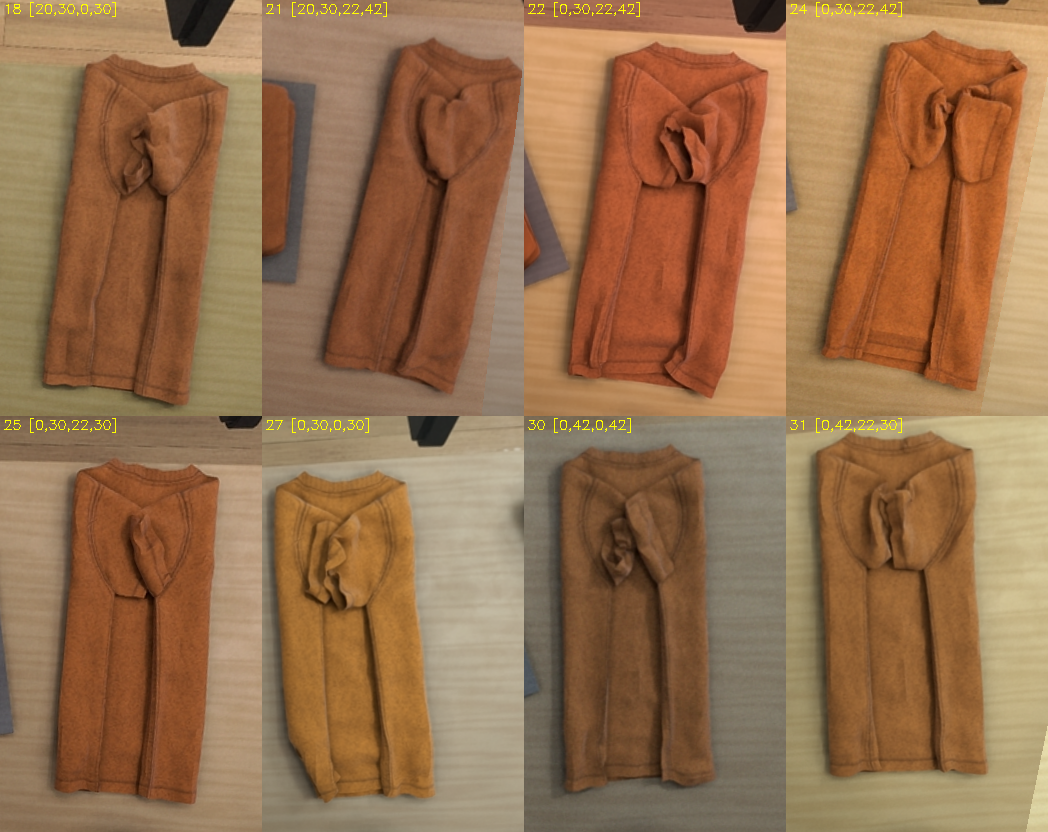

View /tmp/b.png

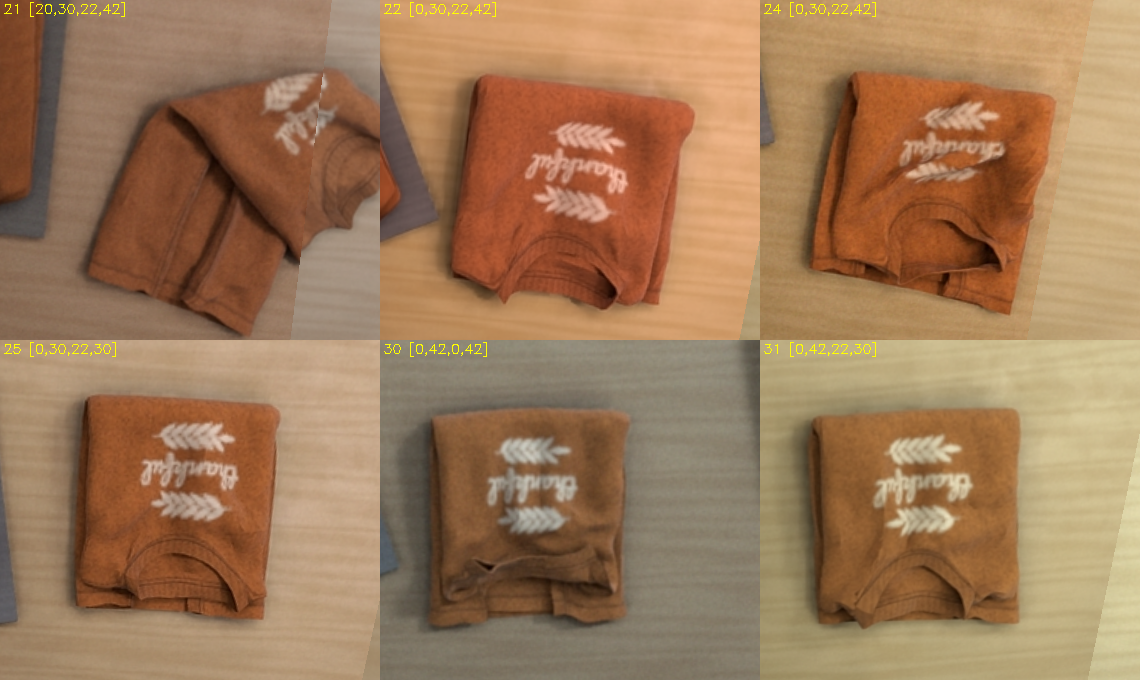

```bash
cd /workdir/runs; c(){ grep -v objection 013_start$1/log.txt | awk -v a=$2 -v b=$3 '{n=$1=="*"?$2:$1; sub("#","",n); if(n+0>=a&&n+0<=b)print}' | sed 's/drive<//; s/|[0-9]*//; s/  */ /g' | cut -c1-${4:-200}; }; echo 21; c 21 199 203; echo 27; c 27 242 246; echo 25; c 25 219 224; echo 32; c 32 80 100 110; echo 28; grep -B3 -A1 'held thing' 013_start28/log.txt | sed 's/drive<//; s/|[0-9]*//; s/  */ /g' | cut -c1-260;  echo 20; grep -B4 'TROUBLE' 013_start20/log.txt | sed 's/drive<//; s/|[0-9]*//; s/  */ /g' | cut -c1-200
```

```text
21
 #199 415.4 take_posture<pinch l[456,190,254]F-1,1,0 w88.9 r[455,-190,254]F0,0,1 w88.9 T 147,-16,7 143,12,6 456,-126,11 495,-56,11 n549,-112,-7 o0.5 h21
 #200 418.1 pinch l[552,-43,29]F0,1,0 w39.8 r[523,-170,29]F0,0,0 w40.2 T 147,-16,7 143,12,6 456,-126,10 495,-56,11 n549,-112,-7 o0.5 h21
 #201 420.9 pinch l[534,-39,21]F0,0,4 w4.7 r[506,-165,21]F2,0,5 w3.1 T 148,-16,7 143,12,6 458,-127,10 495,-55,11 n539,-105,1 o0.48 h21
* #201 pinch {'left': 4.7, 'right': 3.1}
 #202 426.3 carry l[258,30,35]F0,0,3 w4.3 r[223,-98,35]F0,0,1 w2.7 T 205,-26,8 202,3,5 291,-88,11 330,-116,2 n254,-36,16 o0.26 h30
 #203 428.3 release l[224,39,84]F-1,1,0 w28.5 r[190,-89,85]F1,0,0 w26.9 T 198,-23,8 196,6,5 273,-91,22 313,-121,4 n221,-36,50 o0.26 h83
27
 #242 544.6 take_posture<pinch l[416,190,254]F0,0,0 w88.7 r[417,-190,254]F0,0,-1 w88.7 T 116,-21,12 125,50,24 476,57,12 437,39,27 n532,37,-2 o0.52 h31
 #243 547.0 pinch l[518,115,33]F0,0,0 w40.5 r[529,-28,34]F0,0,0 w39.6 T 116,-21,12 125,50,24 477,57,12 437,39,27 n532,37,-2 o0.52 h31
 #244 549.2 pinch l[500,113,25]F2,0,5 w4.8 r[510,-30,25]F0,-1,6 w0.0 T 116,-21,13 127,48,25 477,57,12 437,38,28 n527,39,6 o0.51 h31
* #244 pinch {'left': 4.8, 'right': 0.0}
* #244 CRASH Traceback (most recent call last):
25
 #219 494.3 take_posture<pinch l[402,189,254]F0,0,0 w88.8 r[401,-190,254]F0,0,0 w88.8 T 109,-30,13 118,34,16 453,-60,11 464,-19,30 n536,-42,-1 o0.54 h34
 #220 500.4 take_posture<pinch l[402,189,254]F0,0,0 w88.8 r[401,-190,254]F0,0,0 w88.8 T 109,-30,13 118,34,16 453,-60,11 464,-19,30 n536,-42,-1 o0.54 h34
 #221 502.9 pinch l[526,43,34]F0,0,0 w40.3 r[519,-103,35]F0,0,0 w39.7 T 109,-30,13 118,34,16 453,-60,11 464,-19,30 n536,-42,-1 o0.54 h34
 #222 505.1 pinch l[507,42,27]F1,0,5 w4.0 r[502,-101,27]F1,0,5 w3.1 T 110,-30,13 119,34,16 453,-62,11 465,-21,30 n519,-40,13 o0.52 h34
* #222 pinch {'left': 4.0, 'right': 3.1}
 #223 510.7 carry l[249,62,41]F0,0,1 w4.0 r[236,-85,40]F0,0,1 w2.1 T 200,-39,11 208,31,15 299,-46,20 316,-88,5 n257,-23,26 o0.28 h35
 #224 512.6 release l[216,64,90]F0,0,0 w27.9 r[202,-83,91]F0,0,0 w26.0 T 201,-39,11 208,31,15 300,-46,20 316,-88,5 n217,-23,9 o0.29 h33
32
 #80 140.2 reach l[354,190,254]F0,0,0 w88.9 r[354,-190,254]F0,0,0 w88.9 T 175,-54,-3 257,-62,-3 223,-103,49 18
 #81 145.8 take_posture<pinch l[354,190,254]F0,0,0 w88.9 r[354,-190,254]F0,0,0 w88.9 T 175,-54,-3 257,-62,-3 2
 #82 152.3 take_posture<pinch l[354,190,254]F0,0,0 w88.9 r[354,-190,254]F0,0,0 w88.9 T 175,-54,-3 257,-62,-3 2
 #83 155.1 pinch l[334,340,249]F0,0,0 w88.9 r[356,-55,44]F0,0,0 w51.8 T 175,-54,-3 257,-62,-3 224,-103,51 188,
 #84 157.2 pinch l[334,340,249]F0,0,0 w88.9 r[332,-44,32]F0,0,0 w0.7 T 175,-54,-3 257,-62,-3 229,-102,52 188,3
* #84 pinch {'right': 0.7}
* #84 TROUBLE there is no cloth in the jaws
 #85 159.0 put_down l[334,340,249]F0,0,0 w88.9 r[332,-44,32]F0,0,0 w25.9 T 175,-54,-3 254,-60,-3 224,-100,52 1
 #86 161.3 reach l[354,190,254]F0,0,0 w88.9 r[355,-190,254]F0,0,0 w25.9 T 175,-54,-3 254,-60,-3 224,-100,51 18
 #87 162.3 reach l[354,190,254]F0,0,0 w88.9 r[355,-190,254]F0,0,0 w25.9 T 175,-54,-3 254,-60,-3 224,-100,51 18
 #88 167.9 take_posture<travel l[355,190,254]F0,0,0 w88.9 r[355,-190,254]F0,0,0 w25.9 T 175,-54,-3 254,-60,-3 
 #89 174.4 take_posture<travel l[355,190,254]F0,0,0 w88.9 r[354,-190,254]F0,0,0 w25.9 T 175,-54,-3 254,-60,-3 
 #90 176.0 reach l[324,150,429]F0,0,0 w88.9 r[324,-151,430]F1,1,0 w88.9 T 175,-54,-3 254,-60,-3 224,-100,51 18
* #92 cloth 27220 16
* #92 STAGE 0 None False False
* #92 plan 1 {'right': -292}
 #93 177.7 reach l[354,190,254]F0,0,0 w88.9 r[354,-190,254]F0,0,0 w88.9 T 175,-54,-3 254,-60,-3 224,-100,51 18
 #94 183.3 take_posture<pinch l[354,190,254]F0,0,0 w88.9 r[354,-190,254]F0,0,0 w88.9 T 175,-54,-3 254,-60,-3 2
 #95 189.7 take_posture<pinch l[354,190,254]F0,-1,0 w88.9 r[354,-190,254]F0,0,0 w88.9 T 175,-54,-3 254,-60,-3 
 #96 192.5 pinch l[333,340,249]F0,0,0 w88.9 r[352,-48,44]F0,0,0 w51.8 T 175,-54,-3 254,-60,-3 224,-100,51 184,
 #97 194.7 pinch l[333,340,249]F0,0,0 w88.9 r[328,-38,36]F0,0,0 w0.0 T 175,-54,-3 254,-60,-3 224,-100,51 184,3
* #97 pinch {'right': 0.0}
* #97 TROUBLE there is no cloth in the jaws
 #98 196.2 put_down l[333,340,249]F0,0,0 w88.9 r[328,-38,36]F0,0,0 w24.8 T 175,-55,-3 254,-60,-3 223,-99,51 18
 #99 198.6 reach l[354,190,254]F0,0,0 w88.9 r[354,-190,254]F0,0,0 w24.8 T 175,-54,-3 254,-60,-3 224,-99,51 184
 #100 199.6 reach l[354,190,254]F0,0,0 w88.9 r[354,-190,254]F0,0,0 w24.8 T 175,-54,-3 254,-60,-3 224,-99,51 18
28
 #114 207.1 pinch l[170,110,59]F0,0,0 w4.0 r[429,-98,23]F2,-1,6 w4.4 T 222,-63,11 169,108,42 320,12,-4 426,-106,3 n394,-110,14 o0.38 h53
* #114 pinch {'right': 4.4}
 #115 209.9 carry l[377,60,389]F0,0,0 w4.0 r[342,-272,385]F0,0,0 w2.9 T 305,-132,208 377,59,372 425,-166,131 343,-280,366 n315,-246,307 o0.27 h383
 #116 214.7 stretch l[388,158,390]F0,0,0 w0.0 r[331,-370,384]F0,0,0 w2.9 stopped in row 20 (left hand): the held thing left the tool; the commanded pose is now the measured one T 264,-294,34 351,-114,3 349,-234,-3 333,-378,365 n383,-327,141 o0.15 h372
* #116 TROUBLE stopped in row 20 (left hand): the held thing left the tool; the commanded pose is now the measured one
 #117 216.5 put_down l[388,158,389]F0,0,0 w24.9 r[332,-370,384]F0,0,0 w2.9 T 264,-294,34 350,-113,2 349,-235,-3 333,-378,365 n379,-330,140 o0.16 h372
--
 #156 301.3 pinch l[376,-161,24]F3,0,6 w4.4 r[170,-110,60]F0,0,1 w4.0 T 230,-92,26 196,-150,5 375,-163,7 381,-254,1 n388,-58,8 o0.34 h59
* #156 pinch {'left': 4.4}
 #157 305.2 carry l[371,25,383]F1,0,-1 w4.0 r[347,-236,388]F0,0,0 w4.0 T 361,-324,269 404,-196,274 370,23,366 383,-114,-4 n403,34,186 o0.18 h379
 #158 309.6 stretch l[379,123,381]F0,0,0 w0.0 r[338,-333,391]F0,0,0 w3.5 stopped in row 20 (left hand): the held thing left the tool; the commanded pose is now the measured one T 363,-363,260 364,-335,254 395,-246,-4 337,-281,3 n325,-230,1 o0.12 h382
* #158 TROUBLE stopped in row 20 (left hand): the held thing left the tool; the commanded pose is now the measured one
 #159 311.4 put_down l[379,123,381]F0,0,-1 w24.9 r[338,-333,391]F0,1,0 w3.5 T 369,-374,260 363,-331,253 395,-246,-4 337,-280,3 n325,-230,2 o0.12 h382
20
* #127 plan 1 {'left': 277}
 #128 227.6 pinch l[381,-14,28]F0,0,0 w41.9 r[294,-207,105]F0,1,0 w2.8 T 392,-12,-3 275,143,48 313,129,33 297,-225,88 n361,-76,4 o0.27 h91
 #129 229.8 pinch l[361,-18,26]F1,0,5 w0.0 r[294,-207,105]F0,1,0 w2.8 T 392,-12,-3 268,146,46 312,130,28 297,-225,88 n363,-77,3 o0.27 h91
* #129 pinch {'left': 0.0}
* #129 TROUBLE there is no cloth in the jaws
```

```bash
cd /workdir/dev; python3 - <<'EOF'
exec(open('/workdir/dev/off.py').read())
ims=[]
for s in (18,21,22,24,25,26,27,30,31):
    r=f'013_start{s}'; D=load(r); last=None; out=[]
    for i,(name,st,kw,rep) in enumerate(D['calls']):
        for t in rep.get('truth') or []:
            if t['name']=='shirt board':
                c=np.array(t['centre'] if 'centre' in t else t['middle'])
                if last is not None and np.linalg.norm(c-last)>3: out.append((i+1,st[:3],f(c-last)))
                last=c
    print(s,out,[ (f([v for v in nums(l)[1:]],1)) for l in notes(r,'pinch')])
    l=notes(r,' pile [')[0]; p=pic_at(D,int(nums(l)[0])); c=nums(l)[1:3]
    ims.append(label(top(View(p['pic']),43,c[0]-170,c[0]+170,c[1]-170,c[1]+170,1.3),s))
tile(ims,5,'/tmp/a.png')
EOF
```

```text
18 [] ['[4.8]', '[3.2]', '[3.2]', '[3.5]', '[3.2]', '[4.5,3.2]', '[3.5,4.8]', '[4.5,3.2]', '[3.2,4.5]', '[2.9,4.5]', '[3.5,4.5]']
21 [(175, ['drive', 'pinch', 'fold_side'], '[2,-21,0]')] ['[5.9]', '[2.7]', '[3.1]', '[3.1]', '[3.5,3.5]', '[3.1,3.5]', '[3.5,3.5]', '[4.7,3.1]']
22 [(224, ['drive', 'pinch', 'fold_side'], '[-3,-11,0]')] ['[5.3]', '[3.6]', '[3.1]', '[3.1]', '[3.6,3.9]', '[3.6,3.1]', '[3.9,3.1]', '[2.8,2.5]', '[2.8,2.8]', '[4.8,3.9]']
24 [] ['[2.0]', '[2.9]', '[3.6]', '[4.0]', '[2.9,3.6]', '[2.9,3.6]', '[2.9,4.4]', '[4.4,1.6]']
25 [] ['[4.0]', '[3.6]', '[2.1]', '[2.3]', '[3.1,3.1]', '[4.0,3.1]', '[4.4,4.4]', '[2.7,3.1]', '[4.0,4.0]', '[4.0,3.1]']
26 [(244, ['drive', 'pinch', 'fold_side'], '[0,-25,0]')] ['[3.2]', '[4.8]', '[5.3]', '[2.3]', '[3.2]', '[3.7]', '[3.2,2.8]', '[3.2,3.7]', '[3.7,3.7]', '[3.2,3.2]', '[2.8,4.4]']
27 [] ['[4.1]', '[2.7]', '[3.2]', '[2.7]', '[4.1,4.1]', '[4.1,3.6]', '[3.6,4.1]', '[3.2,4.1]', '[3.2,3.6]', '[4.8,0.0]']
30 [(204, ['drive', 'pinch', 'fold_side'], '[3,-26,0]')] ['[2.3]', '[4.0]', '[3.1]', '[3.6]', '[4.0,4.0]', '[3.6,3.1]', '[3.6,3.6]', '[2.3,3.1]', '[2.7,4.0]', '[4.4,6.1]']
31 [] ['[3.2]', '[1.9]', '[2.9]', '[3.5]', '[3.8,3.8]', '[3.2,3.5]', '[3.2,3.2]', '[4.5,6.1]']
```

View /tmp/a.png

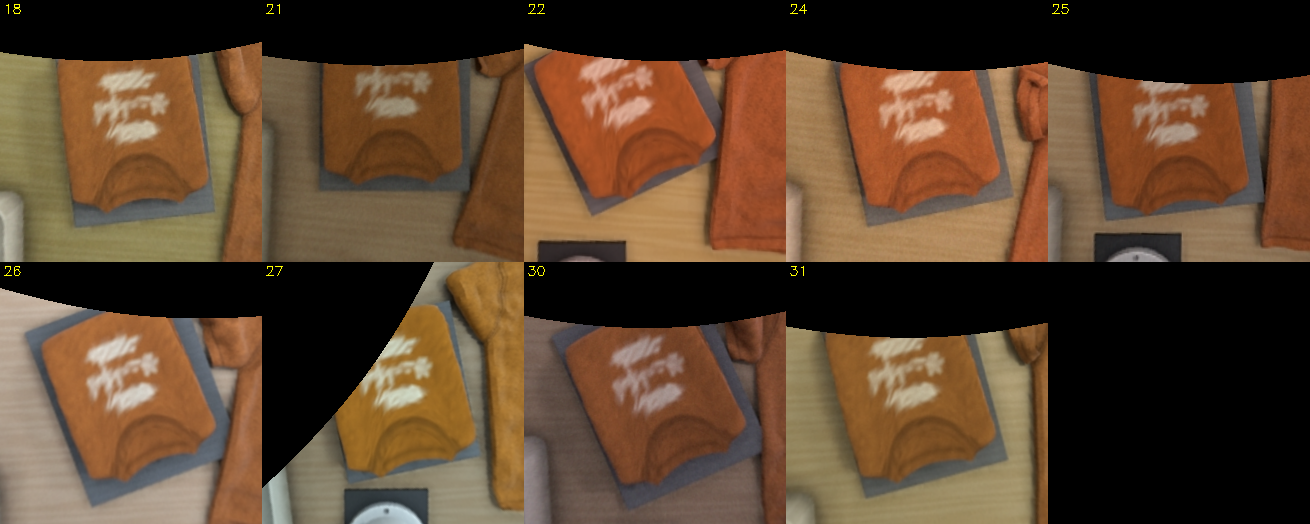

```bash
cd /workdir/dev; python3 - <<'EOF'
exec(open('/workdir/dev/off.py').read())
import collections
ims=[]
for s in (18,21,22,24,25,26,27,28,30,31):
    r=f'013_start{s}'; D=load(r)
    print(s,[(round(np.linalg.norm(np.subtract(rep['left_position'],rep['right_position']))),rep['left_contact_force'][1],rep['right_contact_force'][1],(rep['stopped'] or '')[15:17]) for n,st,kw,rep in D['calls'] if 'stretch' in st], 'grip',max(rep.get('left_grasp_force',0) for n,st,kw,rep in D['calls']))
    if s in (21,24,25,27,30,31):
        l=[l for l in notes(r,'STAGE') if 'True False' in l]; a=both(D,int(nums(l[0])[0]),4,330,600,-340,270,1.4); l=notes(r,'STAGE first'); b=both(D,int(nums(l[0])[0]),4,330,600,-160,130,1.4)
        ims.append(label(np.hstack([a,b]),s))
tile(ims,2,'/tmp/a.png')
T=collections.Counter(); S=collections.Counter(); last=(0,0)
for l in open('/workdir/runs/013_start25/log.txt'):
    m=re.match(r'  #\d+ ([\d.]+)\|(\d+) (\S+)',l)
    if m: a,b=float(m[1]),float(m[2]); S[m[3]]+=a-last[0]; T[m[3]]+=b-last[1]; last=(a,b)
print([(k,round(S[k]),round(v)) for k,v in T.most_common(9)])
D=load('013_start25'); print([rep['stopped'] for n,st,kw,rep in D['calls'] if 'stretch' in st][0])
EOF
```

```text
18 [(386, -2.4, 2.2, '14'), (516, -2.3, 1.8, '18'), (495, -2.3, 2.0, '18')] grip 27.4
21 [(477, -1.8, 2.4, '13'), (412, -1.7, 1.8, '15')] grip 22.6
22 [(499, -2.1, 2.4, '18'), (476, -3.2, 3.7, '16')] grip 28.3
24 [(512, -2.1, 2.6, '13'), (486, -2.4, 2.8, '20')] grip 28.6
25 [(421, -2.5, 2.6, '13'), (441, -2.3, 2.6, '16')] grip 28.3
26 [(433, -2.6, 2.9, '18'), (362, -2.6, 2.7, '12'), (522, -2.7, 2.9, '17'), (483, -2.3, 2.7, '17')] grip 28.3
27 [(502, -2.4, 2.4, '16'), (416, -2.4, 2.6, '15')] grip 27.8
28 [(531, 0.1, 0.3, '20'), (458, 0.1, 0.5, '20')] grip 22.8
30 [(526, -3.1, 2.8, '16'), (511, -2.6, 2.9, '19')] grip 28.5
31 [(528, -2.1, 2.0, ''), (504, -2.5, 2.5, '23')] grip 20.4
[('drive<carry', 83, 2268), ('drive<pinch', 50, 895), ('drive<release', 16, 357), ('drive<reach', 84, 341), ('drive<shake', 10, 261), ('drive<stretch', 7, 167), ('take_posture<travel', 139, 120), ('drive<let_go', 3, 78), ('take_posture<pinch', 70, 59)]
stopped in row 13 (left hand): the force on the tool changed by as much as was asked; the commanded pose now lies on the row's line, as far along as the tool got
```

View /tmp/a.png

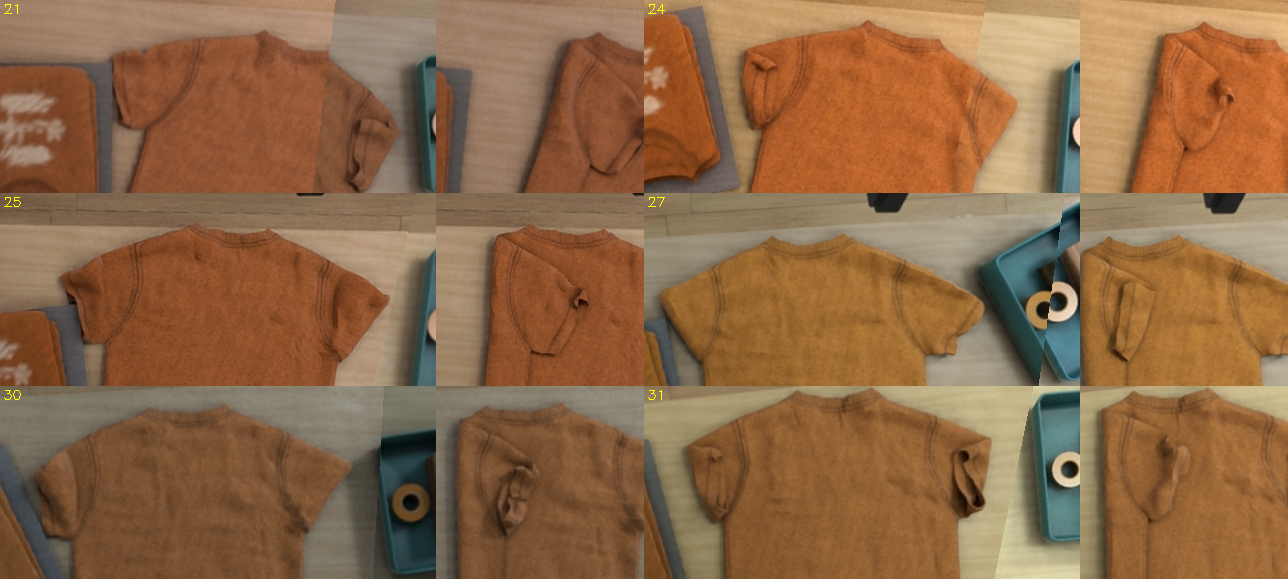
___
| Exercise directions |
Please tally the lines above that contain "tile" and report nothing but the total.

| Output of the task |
2